Always quick to denounce the political instrumentalization of its opponents, the left did not hesitate to react to the death of Nahel, a 17-year-old teenager killed on Tuesday by a police officer after refusing to comply in Nanterre, near Paris. La France insoumise was quick to question the police. “This uncontrolled police force discredits the authority of the state. It must be completely overhauled,” Jean-Luc Mélenchon tweeted on Tuesday. “The death penalty no longer exists in France,” added the former leader of La France insoumise. “No policeman has the right to kill except in self-defense. If it was a refusal to comply by polluters or tax emigrants, we wouldn’t ask the question,” he added.
Several NUPES deputies also denounced a return to the “death penalty” after the police officer shot the teenager. “A refusal to comply cannot be a death sentence. For no one. Never,” EELV MP Sandrine Rousseau wrote on Twitter.
“Refusal to comply does not give a license to kill”, for his part tweeted the first secretary of the PS Olivier Faure, while the president of the LFI group in the National Assembly, Mathilde Panot, accuses the “Cazeneuve law” of having “created a license to kill”. This law of February 28, 2017, carried by the former Minister of the Interior and Prime Minister Bernard Cazeneuve, allows the police to shoot in the event of refusal to comply and self-defense.
“The parliamentary group of La France Insoumise-Nupes is tabling a bill to repeal the version of article 435-1 from” the Cazeneuve law, Mathilde Panot announced on Thursday, after Jean-Luc Mélenchon himself declared that “former Prime Minister Bernard Cazeneuve’s ‘license to kill’ law must be repealed”.
As violence erupted in some working-class neighborhoods in response to Nahel’s death, the former leader of La France insoumise added fuel to the fire on Thursday. “The guard dogs are ordering us to call for calm. We call for justice,” he tweeted, before calling to “suspend the murderous cop and his accomplice who ordered him to shoot.”

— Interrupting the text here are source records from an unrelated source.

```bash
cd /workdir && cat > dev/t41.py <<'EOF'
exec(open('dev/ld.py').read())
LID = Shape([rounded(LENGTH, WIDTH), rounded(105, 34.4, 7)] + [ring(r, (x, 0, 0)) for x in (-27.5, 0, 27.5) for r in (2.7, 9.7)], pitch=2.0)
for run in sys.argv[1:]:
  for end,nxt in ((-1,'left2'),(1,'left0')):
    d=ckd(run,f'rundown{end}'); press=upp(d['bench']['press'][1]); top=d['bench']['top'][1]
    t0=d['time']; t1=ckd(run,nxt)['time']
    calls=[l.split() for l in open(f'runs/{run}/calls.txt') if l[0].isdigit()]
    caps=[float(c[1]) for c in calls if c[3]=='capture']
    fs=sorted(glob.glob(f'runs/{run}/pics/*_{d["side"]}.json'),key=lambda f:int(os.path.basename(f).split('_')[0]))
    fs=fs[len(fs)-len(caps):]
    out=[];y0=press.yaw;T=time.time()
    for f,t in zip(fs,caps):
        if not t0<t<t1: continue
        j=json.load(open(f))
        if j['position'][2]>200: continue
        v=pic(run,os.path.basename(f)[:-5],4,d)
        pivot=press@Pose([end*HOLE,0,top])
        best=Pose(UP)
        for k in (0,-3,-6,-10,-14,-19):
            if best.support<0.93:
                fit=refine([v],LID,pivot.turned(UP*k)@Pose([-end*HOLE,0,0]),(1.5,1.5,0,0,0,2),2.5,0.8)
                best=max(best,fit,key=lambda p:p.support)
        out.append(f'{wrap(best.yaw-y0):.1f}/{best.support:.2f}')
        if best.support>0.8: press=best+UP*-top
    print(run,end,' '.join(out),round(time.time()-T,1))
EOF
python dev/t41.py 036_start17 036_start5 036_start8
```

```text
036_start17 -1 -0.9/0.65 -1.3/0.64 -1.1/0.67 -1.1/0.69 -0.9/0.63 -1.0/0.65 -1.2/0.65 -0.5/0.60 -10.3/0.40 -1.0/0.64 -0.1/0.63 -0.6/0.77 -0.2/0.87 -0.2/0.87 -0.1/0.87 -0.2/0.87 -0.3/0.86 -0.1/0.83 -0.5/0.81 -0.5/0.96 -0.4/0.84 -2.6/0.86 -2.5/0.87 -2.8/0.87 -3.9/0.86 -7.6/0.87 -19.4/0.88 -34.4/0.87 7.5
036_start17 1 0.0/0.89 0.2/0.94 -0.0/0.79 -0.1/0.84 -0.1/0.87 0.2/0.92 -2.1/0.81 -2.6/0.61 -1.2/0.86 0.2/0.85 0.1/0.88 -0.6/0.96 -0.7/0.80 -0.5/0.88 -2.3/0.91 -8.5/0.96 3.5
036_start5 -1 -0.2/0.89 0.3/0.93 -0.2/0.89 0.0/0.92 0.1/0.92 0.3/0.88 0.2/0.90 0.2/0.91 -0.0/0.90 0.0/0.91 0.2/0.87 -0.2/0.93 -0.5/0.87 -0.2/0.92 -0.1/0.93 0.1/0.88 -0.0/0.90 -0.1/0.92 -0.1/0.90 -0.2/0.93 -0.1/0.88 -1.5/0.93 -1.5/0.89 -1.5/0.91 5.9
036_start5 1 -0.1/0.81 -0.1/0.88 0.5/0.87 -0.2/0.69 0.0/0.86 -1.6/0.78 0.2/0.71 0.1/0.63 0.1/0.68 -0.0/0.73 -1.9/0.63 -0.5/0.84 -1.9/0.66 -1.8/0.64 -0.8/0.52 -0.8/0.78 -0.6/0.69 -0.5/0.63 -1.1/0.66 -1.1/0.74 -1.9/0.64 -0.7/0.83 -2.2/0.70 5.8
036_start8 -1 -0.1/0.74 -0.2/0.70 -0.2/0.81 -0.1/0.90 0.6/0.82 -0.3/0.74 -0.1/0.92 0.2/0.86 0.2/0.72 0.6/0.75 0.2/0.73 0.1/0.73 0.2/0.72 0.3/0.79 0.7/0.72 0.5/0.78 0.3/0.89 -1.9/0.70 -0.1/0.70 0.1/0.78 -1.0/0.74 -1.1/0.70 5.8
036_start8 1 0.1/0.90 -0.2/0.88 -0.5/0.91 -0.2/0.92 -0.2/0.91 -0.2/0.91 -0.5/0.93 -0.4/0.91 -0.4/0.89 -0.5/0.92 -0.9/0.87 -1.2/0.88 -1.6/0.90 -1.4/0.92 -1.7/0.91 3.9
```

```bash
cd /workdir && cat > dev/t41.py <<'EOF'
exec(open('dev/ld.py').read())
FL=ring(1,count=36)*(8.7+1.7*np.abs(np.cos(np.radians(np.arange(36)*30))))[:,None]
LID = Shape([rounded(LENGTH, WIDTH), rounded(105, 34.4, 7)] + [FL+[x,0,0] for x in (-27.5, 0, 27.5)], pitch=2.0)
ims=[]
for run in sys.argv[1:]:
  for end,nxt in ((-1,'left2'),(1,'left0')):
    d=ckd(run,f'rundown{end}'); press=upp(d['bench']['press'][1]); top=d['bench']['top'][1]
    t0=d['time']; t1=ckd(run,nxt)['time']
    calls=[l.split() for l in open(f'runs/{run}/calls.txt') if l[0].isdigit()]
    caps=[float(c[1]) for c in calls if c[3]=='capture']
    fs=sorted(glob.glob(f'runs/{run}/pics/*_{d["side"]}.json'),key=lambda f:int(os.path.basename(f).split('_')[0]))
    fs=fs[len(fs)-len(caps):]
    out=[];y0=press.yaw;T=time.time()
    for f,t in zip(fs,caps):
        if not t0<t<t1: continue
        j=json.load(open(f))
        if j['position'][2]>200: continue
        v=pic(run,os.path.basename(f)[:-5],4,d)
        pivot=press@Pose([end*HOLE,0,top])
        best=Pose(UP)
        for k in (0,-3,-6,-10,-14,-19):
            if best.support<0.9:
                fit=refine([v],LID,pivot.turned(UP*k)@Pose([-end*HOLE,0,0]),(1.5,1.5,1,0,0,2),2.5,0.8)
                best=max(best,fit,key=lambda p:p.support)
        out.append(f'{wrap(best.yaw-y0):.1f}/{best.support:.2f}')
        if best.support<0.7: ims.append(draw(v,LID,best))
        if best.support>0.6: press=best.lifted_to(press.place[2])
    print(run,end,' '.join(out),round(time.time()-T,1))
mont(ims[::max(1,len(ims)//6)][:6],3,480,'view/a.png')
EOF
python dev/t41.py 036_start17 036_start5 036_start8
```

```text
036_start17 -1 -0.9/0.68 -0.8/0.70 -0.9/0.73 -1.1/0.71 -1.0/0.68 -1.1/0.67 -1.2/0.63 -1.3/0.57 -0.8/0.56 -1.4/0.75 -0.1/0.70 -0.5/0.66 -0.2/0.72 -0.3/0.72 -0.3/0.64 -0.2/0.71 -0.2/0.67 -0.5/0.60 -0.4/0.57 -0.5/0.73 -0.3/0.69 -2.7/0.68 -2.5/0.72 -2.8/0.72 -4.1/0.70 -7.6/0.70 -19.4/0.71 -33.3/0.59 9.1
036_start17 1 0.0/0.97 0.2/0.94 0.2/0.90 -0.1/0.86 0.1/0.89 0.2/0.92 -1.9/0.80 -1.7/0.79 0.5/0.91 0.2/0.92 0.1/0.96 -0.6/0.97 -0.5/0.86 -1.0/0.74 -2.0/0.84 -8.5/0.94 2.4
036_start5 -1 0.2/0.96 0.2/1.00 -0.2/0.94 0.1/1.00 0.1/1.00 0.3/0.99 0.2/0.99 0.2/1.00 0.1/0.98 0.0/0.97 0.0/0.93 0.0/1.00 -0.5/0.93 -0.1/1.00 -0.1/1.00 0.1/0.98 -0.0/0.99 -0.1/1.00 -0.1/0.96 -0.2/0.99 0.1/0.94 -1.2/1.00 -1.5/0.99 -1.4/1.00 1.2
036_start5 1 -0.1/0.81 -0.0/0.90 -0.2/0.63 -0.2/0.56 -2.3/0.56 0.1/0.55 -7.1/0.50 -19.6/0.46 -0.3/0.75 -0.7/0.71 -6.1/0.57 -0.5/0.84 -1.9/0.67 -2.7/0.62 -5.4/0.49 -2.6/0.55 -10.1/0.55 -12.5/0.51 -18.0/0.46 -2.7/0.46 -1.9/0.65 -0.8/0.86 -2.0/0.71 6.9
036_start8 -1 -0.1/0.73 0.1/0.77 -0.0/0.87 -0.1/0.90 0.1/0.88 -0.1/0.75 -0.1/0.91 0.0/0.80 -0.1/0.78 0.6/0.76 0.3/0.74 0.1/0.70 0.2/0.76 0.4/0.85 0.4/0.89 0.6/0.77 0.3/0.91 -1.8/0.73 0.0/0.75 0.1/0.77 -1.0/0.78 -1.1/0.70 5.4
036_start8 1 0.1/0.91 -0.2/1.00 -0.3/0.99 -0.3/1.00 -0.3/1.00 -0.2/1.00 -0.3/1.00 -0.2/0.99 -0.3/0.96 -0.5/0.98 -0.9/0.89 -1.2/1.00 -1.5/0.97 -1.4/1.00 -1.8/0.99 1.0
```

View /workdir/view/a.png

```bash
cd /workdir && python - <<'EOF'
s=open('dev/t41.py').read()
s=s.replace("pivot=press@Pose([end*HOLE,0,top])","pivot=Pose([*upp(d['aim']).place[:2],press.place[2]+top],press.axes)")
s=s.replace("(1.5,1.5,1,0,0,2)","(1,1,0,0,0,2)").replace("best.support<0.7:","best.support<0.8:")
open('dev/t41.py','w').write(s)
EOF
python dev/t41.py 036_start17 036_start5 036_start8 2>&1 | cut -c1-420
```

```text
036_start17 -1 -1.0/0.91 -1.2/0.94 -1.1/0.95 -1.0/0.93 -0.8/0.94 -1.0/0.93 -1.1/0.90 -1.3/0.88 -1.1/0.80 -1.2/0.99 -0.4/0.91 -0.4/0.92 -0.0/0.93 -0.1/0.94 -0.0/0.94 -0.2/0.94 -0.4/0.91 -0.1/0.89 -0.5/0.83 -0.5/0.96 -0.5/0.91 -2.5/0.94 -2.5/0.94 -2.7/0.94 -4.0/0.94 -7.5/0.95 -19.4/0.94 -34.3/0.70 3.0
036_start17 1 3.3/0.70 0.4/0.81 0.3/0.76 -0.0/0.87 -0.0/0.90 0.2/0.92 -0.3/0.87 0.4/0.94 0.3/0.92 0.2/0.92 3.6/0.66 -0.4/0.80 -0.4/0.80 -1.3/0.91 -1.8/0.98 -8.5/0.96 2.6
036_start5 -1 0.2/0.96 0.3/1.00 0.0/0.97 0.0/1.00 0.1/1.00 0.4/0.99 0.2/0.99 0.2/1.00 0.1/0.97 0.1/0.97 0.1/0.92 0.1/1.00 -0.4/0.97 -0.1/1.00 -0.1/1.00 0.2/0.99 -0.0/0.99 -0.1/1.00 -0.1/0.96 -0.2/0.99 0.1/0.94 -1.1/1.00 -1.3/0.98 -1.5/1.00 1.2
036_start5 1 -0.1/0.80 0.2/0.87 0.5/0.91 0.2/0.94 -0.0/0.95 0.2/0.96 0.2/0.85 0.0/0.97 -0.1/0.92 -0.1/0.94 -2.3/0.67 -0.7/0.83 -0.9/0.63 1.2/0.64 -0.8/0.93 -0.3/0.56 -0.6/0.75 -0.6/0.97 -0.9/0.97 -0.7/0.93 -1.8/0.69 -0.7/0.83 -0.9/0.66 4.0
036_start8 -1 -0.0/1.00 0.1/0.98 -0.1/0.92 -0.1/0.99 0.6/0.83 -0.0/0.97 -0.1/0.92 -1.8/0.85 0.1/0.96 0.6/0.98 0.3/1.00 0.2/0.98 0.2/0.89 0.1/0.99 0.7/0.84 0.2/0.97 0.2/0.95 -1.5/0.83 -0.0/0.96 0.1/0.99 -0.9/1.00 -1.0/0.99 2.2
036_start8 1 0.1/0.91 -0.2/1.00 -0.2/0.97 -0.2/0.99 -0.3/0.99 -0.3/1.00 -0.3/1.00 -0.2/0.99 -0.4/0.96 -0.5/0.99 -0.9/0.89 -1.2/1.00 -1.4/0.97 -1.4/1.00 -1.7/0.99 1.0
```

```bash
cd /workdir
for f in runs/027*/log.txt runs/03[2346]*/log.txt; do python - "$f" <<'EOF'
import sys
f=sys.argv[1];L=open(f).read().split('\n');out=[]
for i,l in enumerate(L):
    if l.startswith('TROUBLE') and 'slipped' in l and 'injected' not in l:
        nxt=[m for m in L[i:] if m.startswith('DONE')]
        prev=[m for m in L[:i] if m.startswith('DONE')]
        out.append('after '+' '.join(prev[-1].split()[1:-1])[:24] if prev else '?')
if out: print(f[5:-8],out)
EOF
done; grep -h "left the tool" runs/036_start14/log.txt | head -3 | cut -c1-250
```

“Calm cannot be decreed, it is built,” responded EELV national secretary Marine Tondelier. “Without justice and without truth, there will be no peace. It’s not a threat, it’s the facts,” she tried to explain.
Insoumis MP Carlos Martens Bilongo was attacked on Wednesday evening when he came “in support” of the inhabitants of Nanterre. In a video posted on social media, one of them hits him on the head, while another threatens to “start him off”.
This Thursday, Éric Coquerel, who last October denounced the “indecent political recovery” after the murder of Lola, calls for a number of “political and non-repressive responses” after Nahel’s death. “Justice for Nahel and all young people killed by the police, repeal of the right to use a weapon when refusing to comply, recognition of police violence suffered by neighborhoods, police overhaul and anti-discrimination emergency plan “, he claimed on Twitter.
The ex-communist candidate for the presidency affirms for his part that a “refusal to comply must not lead to death”. “The investigation now open must establish the conditions for the use of the police officer’s weapon. Justice must be done,” he added. Fabien Roussel finally called for “calm and peaceful mobilization so that truth and justice are done”. Like all Nupes parties, he finally took part in the white march for Nahel this Thursday.